23:23 Designs Supports a cluster of 40+ women skilled in Aipan at Uttrakhand.
Aipan is a traditional folk art specifically made by women of Uttarakhand. This art is done on floor over brick red background with white paste made out of rice flour. The typical art is done on all special occasions and household ceremonies and rituals. It is believed that these motifs evoke divine power which brings good fortune and wards off evil.
Aipan is drawn on a smooth surface that is prepared using wet ochre mud, known as geru, which is red in colour. A white paste is made by grounding cooked rice in water. This paste is known as bisvar and is used to draw patterns on the surface. The women use their fore, ring and middle finger to draw the patterns. Uttarakhand Aipan painting has its unique identity which is always done on the empty walls and on the ground which is a symbol of fortune and fertility. The art form is used to decorate floors and walls at the Puja room (place of worship) and entrance of homes and practiced by many other communities of different region.

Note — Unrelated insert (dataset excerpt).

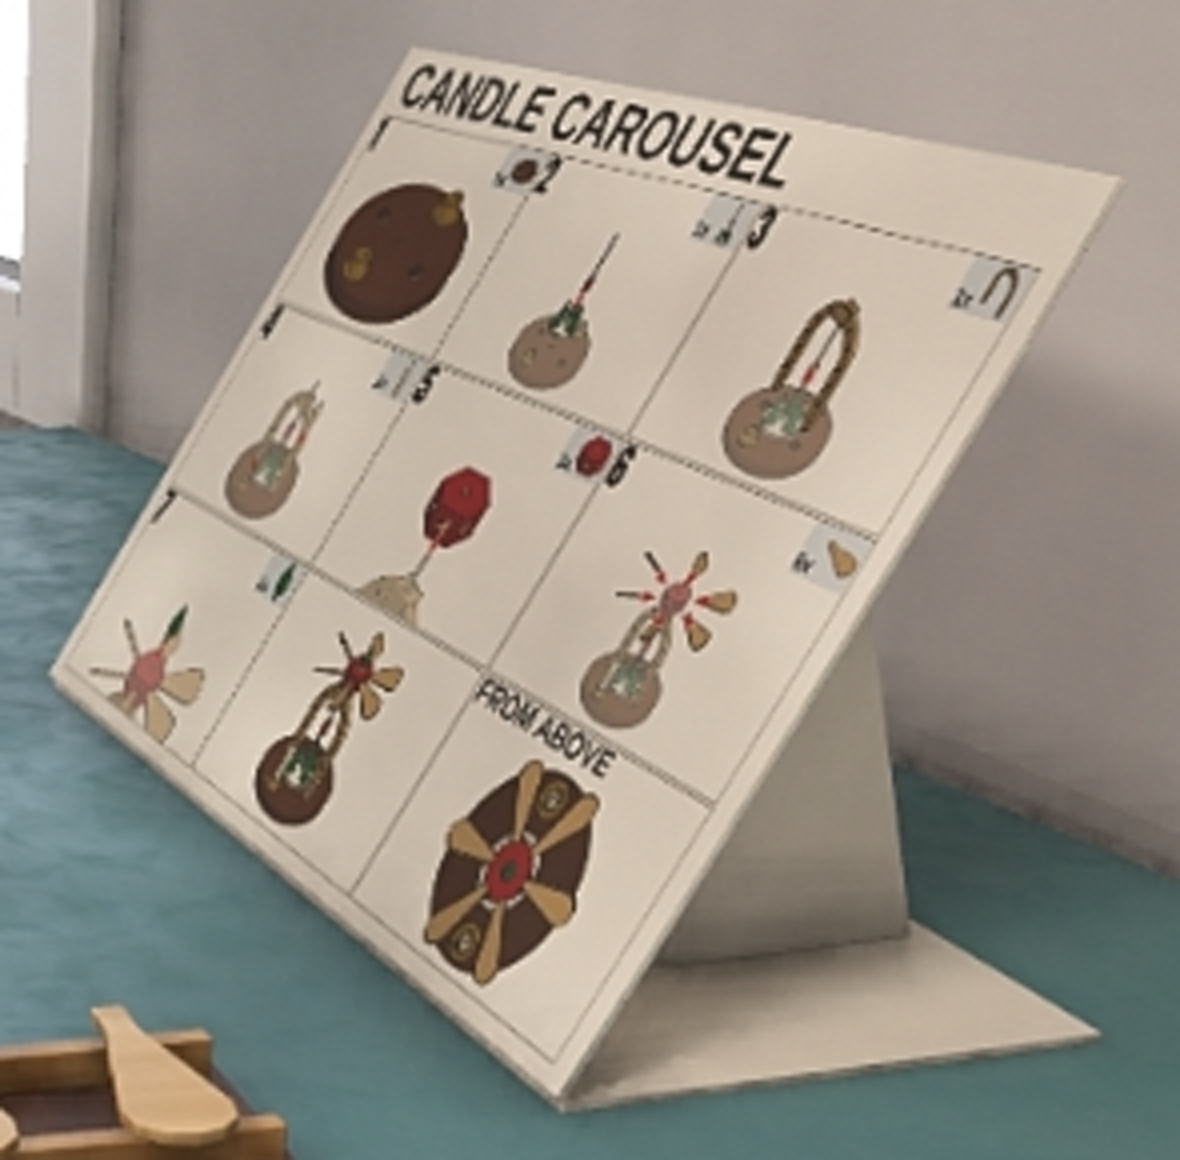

Raw Materials: The raw material used is simple ochre (Geru ) color and rice paste. It is mostly women who paint the designs on the floors and walls of their homes using the last three fingers of the right hand. Once the Geru base is ready the artist draws the pattern free hand. Chowkies are made with mango wood and painted with special designs for each occasion. Now a days Aipan is being used in different ways like patterns for cards, wall hanging, cushion covers, table cloths, even T-Shirts. The decorative patterns used to adorn doorways have been adapted for gift tags, bookmarks, clay items, wooden boxes, trays and coasters.